Aberrant DNA modification profiles in embryonic stem cells lacking polycomb repressive complexes
Item statusRestricted Access
Embargo end date31/12/2100
Transcriptional repression is maintained by many molecular processes, including DNA methylation and polycomb repression. These two systems are both associated with chromatin modification at the promoters of silent genes, and are both essential for mammalian development. Previous work has shown that DNMT proteins are required for correct targeting of polycomb repressive complexes (PRCs). In this thesis, I investigate whether targeting of DNA modification has a reciprocal dependence on the polycomb machinery by mapping DNA modification in wild-type and PRC-mutant ES cells (Ring1B null, EED null, and Ring1B/EED duble null). I find that the loss of PRCs results in increased DNA modification at sites normally targeted by de novo DNA methyltransferase which lose H3K4 methylation upon PRC removal.

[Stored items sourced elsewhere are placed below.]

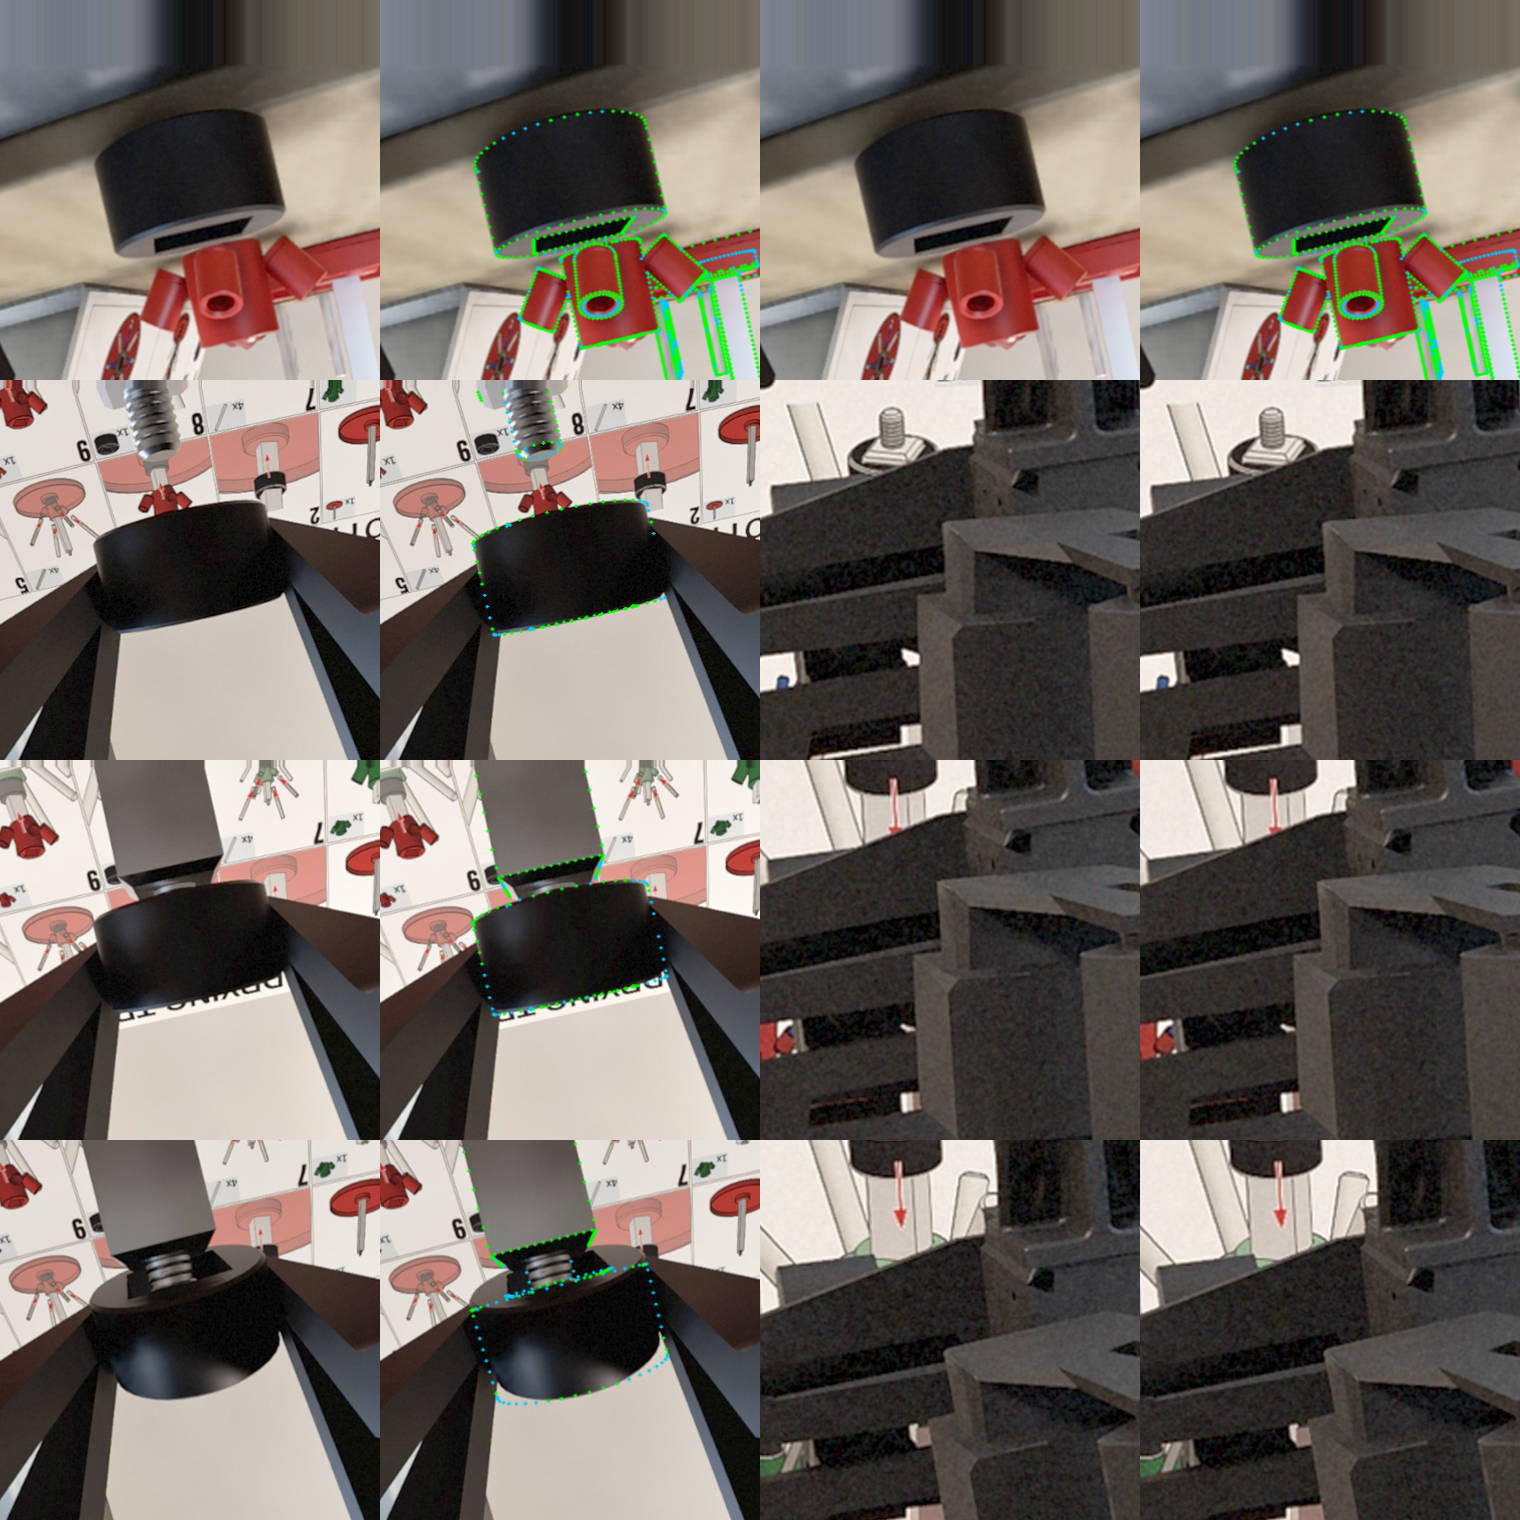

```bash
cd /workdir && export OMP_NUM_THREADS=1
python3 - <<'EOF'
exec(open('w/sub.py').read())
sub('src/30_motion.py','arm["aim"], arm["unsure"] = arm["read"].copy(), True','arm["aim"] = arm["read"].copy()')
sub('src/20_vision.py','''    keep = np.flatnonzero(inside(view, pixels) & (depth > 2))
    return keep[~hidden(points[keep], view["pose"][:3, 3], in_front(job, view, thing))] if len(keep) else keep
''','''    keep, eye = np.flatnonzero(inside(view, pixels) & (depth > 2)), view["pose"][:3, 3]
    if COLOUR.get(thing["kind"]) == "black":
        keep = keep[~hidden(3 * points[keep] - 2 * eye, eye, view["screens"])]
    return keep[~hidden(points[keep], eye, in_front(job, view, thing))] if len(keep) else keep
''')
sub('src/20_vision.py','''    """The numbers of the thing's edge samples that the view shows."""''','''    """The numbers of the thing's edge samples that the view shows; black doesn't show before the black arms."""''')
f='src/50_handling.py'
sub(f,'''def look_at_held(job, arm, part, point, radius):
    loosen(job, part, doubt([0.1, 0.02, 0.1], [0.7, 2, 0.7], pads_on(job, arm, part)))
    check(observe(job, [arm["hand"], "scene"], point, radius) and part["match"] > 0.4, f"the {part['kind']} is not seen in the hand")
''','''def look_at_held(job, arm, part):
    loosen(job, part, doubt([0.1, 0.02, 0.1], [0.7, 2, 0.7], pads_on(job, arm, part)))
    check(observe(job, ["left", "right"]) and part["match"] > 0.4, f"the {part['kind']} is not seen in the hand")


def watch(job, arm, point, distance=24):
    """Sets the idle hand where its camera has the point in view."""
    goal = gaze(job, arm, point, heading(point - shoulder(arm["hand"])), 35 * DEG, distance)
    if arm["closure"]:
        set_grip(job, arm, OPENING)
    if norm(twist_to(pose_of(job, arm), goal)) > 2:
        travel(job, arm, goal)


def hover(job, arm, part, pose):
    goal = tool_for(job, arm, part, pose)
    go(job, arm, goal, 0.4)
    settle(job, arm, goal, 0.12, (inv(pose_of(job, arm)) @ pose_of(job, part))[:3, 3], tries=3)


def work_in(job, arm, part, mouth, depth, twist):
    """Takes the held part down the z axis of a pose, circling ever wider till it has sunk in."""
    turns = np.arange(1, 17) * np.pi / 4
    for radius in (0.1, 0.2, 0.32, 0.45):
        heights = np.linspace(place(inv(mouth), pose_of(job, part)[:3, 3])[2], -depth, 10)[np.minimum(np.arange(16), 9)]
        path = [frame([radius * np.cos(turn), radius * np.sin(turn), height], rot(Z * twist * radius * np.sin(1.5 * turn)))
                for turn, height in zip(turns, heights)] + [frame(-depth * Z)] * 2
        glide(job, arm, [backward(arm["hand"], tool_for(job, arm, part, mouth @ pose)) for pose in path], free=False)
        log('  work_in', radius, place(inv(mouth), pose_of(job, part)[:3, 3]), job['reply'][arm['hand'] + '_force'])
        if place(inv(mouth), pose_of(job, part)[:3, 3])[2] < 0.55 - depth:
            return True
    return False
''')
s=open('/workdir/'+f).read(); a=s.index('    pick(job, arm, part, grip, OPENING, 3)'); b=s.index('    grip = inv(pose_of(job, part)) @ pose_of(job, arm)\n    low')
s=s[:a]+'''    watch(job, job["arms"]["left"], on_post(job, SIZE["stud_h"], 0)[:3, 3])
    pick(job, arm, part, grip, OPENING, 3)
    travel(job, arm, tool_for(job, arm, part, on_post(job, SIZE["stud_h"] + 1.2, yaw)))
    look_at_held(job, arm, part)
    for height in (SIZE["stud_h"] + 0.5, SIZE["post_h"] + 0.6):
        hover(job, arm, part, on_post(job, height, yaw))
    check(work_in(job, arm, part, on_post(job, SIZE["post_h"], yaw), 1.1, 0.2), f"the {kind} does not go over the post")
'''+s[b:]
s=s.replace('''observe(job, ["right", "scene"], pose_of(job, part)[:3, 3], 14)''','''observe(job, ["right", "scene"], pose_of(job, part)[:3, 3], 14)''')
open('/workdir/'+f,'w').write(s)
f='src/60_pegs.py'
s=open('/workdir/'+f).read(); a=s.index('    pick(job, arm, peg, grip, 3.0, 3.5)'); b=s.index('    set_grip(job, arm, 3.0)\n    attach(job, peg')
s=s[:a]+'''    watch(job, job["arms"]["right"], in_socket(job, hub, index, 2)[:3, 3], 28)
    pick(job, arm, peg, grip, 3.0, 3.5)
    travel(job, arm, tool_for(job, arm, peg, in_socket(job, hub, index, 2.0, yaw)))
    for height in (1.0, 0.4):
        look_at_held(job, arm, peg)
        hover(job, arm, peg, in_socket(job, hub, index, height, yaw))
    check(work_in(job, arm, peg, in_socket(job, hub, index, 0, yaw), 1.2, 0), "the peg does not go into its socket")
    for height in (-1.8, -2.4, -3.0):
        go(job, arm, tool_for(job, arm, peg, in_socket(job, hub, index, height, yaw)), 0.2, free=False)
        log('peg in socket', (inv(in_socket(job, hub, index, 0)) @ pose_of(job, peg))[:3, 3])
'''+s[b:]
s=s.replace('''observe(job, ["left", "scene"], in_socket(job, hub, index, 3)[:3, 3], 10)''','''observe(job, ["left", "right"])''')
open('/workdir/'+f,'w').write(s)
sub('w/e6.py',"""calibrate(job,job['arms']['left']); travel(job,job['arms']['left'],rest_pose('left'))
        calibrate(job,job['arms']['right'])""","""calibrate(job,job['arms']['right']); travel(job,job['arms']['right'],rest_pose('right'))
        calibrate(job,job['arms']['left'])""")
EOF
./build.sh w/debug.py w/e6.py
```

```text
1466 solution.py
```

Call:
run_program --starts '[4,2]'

This increased DNA modificaiton is associated with increased gene expression when found at CpG island shores of genes marked by the PRC-mediated histone modifications H3K27me3 and H2AK119ub, but not genes lacking these marks. Gene misregulation may be further linked to DNA modification changes by increased DNA modification at enhancers. While loss of either Ring1B or EED led primarily to increases in DNA modification at regions dependant on DNMT3A/DNMT3B, the combined loss of Ring1B and EED results in widespread loss of DNA modification at sites more dependent on DNMT1 activity. This thesis suggests an interplay between PRCs and DNA modification placement which is relevant to the cntrol of gene expression.